Barr nodded. “We think he got away, and they shot him, trying to stop him.”
“Barr,” a voice roared from down the hallway. “What kind of fucking game do you think you’re playing?”
Detective Philip Taylor was old and big; he had a craggy nose and shoulders like a linebacker. He stormed down the hall toward them, shooting a finger at Shaw and North. “Get the fuck out of this hospital and stay the fuck away from this investigation.”
North grabbed Shaw’s arm, but Shaw shook him off. “I want to know what happened to Jadon,” Shaw said, his voice hard, almost unfamiliar to North’s ears.
Taylor sneered. “Why?
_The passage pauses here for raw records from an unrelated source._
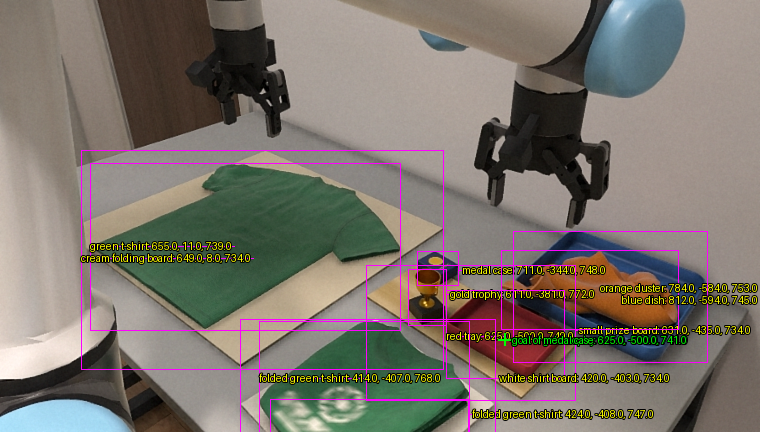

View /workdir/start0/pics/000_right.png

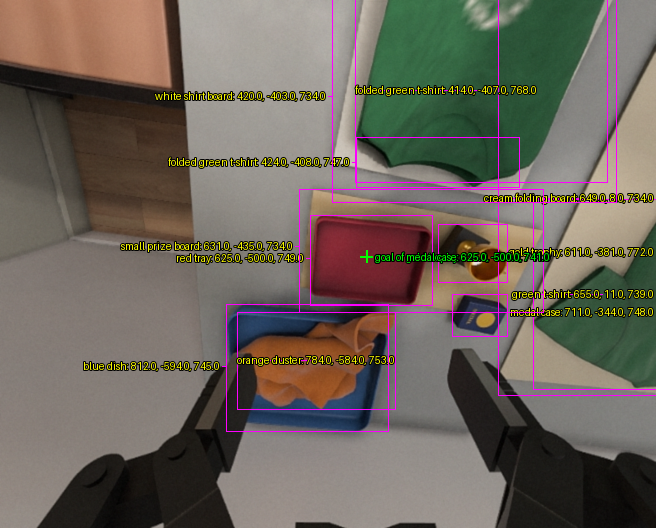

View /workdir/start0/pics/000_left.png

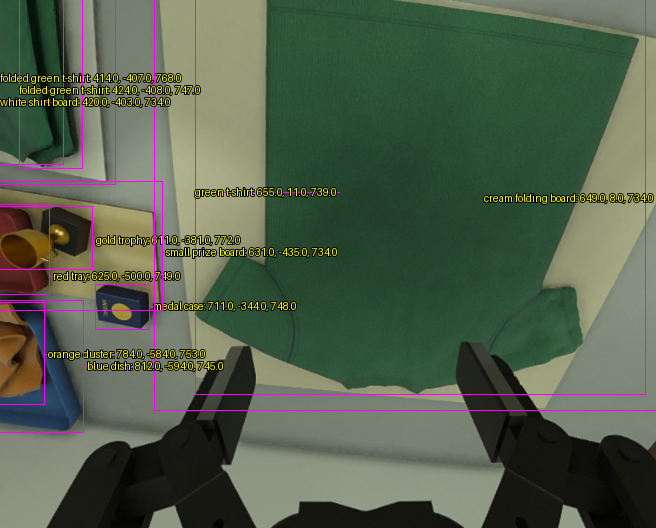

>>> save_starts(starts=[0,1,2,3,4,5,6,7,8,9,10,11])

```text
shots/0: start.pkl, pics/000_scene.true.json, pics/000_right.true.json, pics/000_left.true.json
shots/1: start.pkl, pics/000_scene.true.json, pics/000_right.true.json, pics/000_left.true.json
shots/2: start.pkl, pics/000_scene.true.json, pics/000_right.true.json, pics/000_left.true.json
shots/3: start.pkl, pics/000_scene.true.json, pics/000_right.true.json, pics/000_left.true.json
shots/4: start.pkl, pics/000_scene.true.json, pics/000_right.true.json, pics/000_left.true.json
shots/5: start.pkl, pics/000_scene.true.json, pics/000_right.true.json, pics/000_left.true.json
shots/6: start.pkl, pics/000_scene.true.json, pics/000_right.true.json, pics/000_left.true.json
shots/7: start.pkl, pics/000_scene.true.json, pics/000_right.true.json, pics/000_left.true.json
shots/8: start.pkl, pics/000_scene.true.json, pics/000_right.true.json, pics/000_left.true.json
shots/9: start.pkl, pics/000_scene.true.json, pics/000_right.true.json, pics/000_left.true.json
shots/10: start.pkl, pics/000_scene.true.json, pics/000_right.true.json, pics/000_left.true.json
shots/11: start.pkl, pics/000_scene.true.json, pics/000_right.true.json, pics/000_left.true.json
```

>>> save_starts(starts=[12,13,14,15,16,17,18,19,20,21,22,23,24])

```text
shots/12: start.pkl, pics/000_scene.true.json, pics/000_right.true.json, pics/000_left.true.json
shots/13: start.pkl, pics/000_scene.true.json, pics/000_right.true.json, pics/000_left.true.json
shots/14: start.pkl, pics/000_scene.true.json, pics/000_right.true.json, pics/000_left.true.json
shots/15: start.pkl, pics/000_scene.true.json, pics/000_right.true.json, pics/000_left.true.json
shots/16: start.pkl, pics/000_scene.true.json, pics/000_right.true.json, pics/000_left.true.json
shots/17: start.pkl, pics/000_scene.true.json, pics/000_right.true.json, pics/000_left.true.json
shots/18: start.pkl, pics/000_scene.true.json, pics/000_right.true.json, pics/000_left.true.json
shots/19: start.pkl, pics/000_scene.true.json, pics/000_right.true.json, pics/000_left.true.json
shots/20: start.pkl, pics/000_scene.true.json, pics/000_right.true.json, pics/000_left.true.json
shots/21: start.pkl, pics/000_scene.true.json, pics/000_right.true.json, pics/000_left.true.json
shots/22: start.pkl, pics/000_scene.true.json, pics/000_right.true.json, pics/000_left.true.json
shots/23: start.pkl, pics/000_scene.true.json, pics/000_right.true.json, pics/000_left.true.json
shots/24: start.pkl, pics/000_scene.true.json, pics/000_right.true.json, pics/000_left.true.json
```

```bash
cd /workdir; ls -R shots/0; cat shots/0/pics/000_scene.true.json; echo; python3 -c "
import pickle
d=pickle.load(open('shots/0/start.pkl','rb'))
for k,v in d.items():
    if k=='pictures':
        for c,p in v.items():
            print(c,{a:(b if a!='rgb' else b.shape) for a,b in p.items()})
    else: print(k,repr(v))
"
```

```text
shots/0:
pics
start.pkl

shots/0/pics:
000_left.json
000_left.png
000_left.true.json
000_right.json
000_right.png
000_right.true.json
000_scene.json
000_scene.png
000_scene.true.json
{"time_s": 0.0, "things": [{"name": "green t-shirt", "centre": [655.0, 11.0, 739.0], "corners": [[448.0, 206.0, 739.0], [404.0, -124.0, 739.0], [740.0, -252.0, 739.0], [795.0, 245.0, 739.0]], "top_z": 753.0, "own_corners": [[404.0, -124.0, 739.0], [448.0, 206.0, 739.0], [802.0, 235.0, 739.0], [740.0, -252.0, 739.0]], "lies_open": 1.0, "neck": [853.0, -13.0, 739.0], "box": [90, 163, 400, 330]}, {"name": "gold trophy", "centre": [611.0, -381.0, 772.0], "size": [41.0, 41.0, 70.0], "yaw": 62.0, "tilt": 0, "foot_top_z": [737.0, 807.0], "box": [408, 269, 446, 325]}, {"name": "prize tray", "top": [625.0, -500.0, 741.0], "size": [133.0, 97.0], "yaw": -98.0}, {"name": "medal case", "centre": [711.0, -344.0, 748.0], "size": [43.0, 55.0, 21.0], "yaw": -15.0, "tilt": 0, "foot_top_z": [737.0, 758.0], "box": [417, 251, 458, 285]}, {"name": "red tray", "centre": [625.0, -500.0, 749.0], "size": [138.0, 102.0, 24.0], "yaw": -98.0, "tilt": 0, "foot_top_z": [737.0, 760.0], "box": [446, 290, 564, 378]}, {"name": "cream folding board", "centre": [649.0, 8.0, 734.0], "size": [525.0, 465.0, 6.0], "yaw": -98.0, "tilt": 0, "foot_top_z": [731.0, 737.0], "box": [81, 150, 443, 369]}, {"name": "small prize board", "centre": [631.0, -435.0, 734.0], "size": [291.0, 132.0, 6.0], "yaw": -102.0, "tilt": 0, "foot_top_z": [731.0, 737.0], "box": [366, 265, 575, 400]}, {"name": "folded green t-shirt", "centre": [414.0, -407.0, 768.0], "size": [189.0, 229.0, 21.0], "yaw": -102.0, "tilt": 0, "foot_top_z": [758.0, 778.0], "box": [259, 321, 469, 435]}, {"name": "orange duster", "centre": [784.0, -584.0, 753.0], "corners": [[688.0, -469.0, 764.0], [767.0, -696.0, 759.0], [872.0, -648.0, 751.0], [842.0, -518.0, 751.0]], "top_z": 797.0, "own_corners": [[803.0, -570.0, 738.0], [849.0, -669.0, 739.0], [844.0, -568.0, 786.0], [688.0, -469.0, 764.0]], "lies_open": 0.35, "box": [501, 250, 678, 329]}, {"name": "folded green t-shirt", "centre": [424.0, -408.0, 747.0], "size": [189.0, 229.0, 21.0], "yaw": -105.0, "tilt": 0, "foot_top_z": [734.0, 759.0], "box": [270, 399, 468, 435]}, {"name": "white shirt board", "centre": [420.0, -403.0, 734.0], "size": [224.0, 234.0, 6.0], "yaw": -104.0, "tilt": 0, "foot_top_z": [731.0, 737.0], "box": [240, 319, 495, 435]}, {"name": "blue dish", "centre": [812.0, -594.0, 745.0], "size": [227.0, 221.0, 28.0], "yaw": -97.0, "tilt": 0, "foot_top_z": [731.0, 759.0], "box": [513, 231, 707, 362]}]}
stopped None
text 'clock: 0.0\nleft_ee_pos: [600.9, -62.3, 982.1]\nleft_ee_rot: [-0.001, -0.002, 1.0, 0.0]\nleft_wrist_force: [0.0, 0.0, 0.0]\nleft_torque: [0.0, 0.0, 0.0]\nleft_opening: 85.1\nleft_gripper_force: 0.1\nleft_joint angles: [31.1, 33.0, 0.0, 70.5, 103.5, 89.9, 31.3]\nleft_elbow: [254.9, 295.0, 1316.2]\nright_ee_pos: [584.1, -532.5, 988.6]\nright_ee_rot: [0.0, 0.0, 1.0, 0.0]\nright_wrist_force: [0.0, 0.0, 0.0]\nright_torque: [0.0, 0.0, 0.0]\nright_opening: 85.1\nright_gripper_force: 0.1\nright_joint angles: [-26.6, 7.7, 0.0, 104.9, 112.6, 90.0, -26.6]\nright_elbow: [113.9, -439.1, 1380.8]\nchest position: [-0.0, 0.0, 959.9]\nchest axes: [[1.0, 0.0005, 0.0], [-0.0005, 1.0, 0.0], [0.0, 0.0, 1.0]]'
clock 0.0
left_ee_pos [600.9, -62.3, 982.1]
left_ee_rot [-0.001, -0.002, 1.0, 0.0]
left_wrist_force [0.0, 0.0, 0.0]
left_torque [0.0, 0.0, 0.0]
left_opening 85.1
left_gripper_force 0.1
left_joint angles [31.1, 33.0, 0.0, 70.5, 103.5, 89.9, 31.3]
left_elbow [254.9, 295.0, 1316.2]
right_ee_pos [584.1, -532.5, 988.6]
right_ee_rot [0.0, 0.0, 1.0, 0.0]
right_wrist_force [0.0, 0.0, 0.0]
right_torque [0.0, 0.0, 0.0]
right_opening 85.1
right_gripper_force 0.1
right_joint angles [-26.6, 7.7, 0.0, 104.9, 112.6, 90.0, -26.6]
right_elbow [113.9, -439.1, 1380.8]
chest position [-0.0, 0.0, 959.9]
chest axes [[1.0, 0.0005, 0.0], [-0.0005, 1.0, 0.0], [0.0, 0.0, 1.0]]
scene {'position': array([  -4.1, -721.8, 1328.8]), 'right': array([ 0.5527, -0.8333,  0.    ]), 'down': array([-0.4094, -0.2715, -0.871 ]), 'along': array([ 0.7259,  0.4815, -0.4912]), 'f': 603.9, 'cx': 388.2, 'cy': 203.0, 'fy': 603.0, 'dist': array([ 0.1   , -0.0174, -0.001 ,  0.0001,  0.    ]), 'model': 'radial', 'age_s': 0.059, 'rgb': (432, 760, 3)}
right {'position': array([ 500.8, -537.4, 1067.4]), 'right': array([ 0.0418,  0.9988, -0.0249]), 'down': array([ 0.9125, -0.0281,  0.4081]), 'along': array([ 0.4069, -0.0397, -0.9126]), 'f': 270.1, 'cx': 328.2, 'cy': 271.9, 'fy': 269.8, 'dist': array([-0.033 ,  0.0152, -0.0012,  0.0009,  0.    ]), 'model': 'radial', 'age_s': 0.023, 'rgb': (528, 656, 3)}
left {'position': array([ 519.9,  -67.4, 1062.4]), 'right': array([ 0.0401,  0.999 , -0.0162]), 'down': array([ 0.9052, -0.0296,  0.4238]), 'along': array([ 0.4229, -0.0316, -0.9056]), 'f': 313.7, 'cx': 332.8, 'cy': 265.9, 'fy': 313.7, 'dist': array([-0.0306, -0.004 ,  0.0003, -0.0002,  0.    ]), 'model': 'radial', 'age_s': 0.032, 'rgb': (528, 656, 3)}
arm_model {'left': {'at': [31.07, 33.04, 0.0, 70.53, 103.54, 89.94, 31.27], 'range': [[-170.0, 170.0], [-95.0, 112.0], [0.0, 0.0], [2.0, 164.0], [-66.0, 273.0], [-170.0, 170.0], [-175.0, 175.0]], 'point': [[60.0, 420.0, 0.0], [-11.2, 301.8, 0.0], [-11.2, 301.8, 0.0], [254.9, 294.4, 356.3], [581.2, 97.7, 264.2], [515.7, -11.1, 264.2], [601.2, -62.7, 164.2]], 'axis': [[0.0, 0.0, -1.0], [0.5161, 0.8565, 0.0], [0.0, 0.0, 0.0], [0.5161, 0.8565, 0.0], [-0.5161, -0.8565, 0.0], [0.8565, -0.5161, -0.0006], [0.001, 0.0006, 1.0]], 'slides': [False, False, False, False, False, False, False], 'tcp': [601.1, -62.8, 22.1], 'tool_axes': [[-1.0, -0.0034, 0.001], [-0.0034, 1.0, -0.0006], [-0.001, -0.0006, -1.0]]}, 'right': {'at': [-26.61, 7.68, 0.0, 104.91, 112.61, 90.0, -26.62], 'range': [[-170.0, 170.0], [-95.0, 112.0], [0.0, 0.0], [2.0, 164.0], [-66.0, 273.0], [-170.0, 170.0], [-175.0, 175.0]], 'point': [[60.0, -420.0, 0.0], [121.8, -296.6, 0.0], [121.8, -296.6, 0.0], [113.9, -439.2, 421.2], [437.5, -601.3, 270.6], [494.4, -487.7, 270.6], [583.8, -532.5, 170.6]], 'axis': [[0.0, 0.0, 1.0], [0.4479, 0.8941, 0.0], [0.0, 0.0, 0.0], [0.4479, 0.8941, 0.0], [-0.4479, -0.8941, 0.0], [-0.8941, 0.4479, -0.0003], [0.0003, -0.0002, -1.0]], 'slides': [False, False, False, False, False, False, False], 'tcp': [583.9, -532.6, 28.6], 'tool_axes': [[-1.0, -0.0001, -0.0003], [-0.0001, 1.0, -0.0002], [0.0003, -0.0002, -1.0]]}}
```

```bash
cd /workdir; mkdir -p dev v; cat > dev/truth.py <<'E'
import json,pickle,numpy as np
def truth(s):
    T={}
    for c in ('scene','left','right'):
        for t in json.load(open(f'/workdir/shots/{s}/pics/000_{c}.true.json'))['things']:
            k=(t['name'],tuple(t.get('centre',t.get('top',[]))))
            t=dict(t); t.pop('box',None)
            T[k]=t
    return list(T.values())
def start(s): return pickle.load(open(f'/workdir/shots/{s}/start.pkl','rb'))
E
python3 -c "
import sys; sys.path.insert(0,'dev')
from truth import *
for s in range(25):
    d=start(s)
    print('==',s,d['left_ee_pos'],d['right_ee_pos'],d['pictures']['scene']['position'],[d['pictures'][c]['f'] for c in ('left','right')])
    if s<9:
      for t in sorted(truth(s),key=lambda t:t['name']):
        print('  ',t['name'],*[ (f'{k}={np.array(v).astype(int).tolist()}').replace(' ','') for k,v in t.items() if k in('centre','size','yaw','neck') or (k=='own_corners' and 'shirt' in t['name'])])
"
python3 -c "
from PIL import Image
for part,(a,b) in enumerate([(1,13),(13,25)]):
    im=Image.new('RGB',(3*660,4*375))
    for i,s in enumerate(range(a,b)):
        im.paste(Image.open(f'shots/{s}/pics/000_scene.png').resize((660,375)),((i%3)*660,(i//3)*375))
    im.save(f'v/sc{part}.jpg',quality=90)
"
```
Because he was your boyfriend? Get out of here before I charge you with obstruction and trespassing and whatever else I think will stick.”
“Phil,” Barr said. “Hold on.”
“Go home,” Taylor told him. “You too. You know you shouldn’t be here. If this goes under a microscope, you’re not going to be doing your partner any favors.”
“What does that mean?” Shaw said. He glanced at Barr. “What didn’t you tell us?”
“Now,” Taylor roared. “Get off this floor. Get out of this hospital.” Then, without waiting to see if he’d been obeyed, Taylor wheeled around, grabbed Barr, and marched him down the hall toward where Kelso was waiting.